This PR provides a simple example of how to import and use the sv2-ffi Rust crate which exports the Stratum V2 (Sv2) functions required by a Template Provider as a C library.

Stratum V2

An introduction to Sv2

Sv2 specifiaction

Template Provider

Sv2 defines a service (role) called the Template Provider (TP), whose functionality is defined as follows:

Generates the custom block templates to be passed to the Job Negotiator for eventual mining. 
This is usually a Bitcoin Core full node (or possibly another node implementation).

Phase 1: PR Goals

This phase encompasses the concepts that must be agreed upon before proceeding with Phase 2.

  1. Need agreement that implementing a TP in Bitcoin Core is a good idea.
  2. Need agreement that the implementation of a TP in Bitcoin Core should use the Rust crates in this workspace.

Phase 2: PR Implementation

This phase will commence once the concepts in Phase 1 are agreed upon. Phase 2 is the final goal of this project and encompasses the the implementation steps required for a functional TP in Bitcoin Core.
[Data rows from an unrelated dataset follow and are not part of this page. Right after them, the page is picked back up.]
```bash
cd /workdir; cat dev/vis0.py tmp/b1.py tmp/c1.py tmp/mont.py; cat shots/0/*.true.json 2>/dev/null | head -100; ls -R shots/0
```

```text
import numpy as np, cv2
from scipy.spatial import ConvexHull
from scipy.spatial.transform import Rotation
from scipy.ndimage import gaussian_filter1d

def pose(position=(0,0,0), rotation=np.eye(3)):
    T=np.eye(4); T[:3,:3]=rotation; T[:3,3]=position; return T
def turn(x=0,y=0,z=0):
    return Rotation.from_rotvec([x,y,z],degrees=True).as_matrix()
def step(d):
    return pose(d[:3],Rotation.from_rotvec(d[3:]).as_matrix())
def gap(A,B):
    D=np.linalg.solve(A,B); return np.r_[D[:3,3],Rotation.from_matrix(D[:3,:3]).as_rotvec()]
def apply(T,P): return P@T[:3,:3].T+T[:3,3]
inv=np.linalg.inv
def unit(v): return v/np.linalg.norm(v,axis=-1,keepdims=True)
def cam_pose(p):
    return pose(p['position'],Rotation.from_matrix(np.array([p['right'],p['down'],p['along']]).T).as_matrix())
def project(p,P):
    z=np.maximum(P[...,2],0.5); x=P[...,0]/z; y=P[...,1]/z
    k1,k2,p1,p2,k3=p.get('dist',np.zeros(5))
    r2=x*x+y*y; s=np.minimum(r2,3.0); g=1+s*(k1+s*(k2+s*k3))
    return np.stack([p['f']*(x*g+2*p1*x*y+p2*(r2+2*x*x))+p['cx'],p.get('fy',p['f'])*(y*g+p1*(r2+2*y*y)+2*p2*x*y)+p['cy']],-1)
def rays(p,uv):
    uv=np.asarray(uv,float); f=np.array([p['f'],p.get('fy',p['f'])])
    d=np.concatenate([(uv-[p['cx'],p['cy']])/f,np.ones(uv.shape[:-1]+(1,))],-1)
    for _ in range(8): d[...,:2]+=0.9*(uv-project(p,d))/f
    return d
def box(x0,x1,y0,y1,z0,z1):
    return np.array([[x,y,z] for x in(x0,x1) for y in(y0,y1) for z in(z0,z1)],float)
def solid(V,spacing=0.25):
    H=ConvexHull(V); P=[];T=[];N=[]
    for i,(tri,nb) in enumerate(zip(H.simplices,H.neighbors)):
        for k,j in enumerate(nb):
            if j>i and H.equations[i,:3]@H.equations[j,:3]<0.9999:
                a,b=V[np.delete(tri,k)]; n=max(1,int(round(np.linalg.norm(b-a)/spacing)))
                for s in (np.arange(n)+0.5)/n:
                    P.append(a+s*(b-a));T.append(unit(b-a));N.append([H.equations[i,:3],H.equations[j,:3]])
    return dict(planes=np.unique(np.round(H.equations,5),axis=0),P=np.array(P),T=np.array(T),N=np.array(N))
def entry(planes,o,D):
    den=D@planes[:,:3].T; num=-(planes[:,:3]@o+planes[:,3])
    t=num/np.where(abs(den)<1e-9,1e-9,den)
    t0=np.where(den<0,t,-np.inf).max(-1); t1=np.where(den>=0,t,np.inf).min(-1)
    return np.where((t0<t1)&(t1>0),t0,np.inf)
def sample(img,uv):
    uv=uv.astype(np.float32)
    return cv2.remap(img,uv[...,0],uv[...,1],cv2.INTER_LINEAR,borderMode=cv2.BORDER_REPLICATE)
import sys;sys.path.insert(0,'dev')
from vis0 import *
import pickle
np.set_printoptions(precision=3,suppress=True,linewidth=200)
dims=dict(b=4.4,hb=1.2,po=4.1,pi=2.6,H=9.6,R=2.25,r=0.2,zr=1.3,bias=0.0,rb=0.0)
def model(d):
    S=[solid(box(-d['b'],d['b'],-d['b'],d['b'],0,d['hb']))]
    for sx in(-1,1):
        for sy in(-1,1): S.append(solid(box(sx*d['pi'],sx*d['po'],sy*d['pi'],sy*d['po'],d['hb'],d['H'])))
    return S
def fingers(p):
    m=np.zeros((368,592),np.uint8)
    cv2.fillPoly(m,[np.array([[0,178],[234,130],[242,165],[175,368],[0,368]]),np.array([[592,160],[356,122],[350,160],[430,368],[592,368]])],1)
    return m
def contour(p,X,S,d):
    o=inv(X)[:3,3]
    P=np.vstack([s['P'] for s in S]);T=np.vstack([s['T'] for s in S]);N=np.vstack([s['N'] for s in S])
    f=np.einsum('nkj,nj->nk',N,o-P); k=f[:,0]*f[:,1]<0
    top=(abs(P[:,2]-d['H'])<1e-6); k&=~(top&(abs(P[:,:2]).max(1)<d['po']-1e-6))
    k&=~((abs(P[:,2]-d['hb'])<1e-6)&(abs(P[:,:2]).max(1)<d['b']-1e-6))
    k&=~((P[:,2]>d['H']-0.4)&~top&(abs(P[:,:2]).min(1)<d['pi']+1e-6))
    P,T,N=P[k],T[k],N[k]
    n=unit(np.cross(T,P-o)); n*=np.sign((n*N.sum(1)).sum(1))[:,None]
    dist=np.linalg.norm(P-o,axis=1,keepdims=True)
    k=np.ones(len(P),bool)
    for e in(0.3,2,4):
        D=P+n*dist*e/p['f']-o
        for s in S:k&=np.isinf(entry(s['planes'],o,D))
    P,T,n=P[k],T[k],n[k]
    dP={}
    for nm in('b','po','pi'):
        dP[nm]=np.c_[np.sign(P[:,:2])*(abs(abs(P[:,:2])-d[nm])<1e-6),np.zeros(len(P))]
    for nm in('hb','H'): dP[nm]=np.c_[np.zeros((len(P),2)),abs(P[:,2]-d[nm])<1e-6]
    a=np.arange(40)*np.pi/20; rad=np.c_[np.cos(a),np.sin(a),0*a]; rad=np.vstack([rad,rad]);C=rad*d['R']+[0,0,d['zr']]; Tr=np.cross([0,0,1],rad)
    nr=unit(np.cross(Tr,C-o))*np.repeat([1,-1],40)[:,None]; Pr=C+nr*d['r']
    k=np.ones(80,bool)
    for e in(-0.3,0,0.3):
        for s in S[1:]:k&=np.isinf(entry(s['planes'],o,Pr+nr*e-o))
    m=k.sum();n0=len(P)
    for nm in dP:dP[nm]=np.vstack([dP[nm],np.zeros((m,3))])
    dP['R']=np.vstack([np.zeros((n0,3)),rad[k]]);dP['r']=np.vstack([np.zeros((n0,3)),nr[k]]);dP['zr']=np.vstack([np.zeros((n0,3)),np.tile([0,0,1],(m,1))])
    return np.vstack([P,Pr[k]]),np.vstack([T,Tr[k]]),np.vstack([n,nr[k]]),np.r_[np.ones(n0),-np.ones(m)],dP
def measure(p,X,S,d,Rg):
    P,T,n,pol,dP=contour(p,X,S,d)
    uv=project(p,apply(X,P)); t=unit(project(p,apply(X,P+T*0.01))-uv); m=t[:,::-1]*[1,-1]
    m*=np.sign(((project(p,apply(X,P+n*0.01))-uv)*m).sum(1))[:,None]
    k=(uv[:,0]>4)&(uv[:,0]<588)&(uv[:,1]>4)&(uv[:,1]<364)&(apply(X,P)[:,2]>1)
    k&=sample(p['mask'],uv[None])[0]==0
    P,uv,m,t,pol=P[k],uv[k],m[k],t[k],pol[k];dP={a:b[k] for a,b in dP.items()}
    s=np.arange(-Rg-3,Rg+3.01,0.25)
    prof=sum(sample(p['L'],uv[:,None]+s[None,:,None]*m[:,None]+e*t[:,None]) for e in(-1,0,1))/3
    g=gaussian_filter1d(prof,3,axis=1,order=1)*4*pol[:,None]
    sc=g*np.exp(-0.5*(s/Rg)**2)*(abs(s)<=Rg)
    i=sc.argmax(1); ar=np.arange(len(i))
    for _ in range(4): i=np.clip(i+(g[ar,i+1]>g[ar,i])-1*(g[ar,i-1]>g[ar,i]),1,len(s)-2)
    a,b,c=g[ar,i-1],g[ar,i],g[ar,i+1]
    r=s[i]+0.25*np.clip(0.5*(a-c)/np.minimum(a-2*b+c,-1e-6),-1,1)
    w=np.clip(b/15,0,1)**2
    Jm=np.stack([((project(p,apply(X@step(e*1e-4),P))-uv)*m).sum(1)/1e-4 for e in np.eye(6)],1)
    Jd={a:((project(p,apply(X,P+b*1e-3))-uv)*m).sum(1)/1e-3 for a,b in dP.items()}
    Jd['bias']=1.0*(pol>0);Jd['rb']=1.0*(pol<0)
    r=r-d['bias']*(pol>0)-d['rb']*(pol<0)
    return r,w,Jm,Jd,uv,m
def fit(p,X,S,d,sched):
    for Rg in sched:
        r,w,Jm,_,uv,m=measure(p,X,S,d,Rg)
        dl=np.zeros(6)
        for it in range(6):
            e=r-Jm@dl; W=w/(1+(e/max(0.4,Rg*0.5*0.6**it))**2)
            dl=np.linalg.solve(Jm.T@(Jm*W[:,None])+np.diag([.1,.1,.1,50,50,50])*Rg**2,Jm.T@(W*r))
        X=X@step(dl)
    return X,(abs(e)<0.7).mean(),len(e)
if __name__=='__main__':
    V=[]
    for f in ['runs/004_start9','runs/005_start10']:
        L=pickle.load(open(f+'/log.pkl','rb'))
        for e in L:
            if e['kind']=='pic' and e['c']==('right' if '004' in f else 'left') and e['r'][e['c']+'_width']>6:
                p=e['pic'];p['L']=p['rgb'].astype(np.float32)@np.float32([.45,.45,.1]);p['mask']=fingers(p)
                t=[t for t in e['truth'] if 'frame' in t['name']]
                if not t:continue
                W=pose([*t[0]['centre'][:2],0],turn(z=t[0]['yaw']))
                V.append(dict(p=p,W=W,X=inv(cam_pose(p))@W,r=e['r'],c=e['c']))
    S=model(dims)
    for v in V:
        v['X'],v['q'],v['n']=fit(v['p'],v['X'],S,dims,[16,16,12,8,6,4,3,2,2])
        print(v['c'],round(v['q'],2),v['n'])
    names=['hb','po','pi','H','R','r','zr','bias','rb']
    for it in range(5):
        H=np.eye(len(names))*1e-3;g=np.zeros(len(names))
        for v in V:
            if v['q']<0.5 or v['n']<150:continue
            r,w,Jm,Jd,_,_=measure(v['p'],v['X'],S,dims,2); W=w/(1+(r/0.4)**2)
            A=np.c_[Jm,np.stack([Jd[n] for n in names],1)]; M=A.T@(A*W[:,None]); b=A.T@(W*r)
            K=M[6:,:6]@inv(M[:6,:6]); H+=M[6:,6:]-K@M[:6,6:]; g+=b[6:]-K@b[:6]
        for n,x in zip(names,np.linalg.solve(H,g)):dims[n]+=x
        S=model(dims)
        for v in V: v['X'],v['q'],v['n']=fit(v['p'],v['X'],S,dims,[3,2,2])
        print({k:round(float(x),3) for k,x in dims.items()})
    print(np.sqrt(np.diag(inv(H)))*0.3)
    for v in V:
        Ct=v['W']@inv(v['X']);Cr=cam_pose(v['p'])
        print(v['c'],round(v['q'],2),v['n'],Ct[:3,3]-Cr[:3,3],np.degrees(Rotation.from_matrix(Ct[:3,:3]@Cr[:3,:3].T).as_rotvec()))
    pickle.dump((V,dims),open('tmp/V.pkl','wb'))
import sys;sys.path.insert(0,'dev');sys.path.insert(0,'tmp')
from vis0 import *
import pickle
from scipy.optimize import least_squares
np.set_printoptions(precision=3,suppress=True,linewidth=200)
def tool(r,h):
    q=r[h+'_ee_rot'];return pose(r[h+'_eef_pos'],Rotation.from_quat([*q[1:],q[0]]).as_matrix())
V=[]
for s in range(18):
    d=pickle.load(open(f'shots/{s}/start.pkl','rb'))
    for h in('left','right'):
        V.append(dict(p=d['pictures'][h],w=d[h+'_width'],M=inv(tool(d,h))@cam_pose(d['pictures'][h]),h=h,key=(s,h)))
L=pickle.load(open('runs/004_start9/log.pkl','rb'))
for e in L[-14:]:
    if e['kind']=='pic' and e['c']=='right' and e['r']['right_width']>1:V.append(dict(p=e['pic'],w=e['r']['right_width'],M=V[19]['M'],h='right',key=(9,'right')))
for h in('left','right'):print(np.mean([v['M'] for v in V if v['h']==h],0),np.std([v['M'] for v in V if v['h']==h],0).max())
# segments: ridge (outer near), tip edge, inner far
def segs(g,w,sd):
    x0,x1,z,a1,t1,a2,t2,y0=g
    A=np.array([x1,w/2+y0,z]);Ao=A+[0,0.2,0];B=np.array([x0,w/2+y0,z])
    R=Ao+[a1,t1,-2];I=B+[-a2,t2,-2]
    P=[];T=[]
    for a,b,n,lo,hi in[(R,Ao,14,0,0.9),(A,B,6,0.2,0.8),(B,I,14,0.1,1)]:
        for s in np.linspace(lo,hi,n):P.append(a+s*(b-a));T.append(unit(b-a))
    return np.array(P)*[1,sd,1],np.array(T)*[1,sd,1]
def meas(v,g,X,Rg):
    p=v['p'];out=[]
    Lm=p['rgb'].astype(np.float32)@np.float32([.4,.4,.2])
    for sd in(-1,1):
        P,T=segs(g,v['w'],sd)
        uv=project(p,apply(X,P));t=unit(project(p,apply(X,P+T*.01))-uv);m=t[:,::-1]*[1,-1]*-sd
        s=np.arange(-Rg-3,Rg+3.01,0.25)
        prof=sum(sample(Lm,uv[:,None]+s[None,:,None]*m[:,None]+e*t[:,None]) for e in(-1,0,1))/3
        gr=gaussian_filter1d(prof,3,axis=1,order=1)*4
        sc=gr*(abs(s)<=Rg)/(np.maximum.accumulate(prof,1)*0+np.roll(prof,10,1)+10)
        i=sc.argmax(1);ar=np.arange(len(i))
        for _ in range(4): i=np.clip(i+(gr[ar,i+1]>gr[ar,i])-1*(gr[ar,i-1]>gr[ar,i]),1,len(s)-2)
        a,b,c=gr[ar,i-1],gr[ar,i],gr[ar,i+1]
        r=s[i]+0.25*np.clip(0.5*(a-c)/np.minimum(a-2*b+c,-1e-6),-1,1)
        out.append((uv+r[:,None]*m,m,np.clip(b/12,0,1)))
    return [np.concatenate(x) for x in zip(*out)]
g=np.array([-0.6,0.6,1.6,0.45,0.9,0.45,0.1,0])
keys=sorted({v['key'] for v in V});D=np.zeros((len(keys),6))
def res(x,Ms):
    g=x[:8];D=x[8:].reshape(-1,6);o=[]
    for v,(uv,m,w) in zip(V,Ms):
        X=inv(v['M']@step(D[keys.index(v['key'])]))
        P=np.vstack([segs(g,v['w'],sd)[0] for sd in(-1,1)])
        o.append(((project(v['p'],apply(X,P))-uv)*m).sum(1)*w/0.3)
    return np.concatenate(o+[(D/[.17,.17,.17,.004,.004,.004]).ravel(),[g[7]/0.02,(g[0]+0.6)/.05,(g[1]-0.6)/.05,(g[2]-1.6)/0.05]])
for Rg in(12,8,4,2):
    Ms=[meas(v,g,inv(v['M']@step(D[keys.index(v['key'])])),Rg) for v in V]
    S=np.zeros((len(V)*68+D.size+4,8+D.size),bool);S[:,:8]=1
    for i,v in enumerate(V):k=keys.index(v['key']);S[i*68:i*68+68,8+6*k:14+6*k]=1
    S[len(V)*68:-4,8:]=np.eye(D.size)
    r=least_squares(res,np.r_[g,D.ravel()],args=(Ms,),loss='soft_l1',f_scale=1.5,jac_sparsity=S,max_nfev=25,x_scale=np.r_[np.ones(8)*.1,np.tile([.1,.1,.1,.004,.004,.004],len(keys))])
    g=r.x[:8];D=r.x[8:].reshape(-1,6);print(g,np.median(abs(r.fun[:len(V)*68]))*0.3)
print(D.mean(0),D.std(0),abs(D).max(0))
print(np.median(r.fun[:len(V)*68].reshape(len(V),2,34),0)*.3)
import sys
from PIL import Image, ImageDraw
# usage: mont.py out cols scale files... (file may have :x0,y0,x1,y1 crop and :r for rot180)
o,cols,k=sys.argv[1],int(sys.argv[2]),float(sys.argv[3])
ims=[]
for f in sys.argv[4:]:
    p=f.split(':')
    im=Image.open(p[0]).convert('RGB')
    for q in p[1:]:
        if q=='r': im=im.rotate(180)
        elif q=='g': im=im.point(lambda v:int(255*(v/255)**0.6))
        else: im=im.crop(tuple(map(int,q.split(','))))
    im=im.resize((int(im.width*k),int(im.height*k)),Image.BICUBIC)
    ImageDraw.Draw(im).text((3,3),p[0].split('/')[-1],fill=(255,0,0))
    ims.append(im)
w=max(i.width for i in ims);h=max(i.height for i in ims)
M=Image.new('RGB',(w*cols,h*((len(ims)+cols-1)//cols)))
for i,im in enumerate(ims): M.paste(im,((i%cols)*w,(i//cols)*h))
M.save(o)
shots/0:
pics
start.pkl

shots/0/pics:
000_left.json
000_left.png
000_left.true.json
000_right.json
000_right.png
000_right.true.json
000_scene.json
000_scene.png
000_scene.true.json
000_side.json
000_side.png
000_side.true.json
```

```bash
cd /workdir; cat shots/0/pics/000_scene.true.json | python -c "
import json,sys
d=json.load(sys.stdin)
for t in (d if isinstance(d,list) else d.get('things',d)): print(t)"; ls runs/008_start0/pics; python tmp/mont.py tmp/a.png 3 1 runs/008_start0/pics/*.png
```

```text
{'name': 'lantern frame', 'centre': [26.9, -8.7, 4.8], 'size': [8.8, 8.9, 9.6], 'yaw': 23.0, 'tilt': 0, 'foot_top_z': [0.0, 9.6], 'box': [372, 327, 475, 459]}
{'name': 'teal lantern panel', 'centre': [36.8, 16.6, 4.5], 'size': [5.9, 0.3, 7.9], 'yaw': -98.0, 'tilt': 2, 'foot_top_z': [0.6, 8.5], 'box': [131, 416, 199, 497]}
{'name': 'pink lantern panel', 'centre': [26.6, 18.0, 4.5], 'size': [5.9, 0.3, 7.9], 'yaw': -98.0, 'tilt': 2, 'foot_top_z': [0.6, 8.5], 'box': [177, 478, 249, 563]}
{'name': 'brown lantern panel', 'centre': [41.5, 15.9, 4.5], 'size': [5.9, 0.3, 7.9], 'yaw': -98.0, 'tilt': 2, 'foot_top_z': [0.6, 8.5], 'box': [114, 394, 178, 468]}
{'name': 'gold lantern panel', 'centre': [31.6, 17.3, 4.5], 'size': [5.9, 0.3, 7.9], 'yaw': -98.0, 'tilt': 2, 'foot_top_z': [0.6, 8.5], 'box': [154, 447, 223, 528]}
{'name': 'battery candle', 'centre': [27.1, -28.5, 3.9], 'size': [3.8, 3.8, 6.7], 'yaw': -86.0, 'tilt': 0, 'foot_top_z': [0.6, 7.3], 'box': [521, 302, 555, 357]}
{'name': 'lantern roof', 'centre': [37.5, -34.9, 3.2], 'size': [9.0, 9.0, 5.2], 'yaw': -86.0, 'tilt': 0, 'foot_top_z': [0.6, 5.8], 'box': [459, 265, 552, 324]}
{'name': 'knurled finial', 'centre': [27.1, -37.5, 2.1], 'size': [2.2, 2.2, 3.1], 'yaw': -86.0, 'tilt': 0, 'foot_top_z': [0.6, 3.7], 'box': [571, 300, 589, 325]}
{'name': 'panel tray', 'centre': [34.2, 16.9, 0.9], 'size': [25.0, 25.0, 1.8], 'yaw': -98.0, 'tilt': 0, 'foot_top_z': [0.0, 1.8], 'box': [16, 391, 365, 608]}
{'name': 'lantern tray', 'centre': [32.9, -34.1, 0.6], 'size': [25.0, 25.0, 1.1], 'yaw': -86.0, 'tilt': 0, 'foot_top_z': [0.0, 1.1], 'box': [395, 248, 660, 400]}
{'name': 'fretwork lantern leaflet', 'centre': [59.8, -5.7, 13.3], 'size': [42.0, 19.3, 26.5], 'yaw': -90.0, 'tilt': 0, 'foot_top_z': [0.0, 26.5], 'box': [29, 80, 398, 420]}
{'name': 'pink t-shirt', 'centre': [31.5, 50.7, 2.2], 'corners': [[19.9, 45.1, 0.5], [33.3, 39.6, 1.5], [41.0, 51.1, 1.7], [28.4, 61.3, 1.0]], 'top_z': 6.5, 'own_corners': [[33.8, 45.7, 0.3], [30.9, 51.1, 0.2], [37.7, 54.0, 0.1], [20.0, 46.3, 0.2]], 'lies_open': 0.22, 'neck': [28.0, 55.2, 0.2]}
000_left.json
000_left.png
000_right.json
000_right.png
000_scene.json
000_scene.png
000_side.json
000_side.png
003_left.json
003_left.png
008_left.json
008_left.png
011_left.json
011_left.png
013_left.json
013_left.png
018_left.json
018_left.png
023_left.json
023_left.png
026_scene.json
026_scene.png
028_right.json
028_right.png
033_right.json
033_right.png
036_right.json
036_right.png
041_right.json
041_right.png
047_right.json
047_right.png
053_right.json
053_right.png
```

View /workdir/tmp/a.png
  1. Extensive review of the sv2-ffi API and other Rust sources.
  2. Review of the guix build process.
  3. Find a location for the Sv2 crates (possibly under the Bitcoin GitHub Account) to live *1.
  4. Implement the TP.

If TP in Core gets a concept NACK

A TP can be implemented as an independent service and can communicate with core via RPC.

If Rust in Core gets a concept NACK

A TP can be implemented in core without using any Rust dependency.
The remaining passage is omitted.